There are as many reasons to use catch-all mailboxes as there are against, and of course spam is one of the biggest concern. Nevertheless people are still asking for this feature, and therefore I want to show that it is possible also using Exchange Online in Office 365.

I will achieve this by using Transport Rules to control our mail flow. Transport Rules are a very flexible and powerful solution, yet easy to maintain. We have previously here at 365lab.net written a few posts of Transport Rules, but I still think that they deserve a little more attention.

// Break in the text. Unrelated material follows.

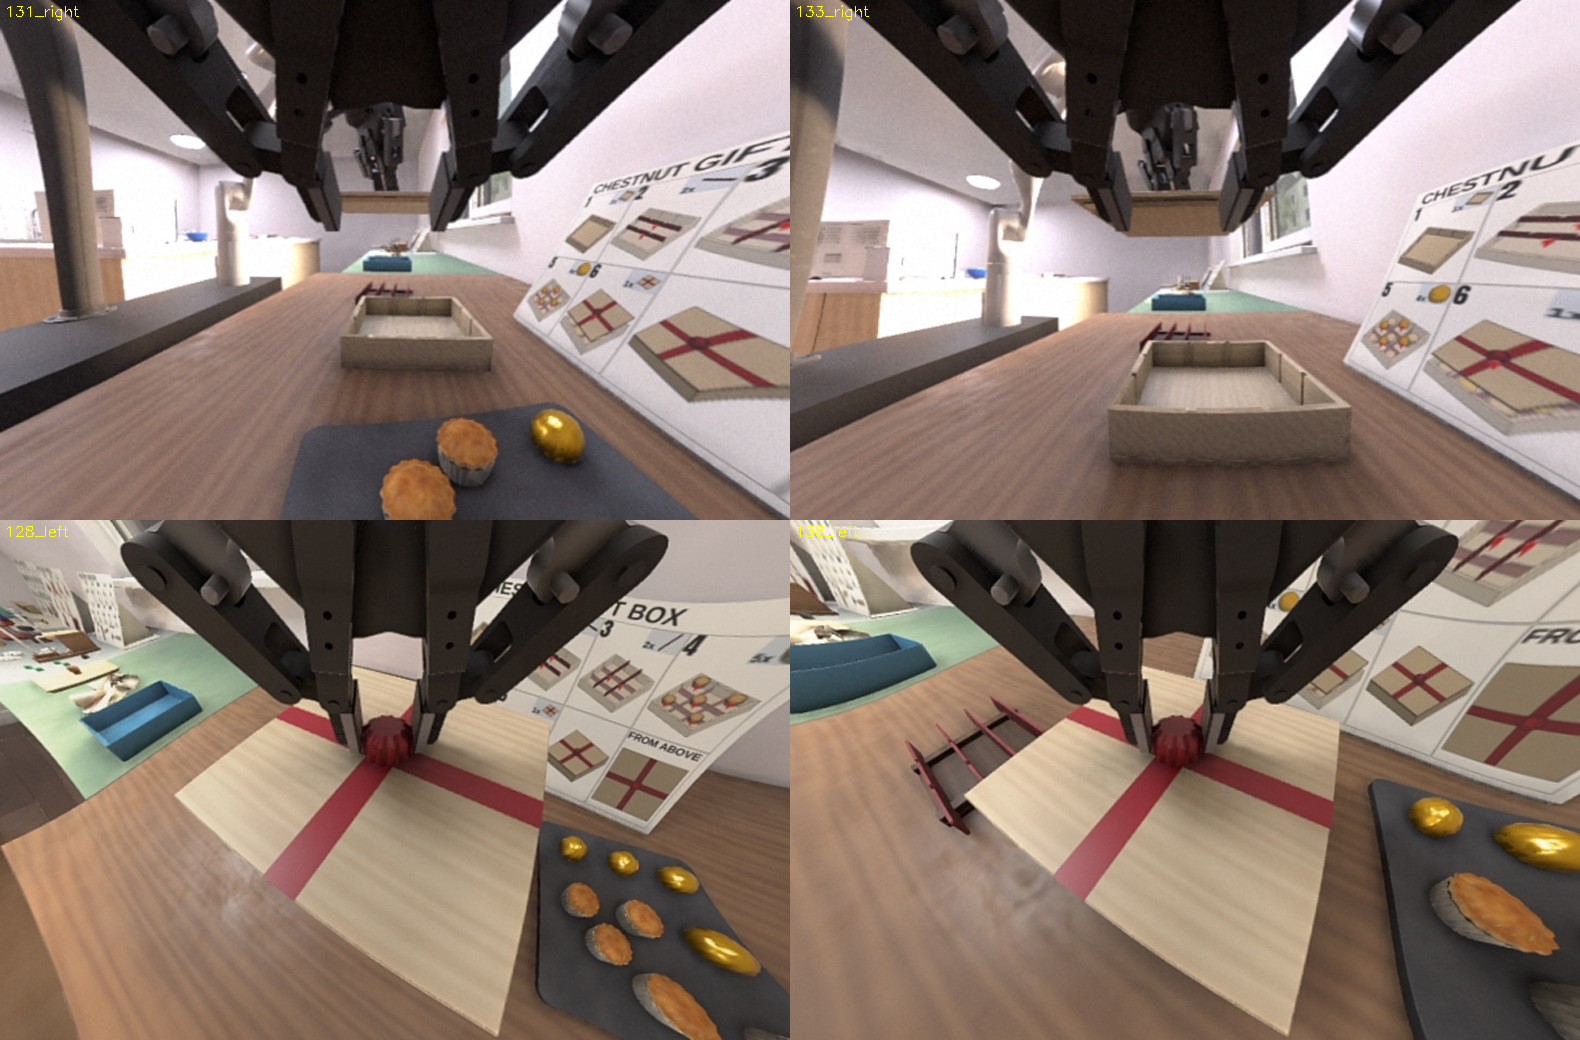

Now to my demo. After establishing a PowerShell session to Exchange Online the first thing we have to do is to change our domain type to Internal Relay.

$domain = '365lab.net'
Set-AcceptedDomain -Identity $domain -DomainType InternalRelay

Next we need a distribution list that contains all our mailboxes. The idea is to redirect all messages sent to unknown addresses, and this distribution list will contain all known addresses, which mean we have something to use in our Transport Rule. Here I prefer to use a Dynamic Distribution List since they don’t require any maintenance after the initial configuration. Maybe you already have a distribution list that you want to re-use instead. If you want to this distribution list can be hidden from the Global Address List.

New-DynamicDistributionGroup `
	-Name 'Everyone' `
	-PrimarySmtpAddress "everyone@$domain" `
	-IncludedRecipients AllRecipients

Finally we create the Transport Rule that will do the actual redirection of the Mail Flow. In my example I want to redirect all emails to an already existing mailbox, $targetAddress.

$targetAddress = "contact@$domain"
New-TransportRule `
	-Name "Catch-all $domain" `
	-RecipientDomainIs $domain `
	-ExceptIfSentToMemberOf "everyone@$domain" `
	-RedirectMessageTo $targetAddress

All emails sent to the domain $domain is hit by this rule, as specified by the RecipientDomainIs parameter. I am also using the Everyone Distribution List in the ExceptIfSentToMemberOf parameter, so that my rule doesn’t hit existing mailboxes. It would also create a loop if messages addressed to the target mailbox were processed, they would be forwarded to the mailbox itself infinitely.

Now we are all set. All messages sent to non-existent addresses in the domain $domain will now be delivered to the mailbox $targetAddress.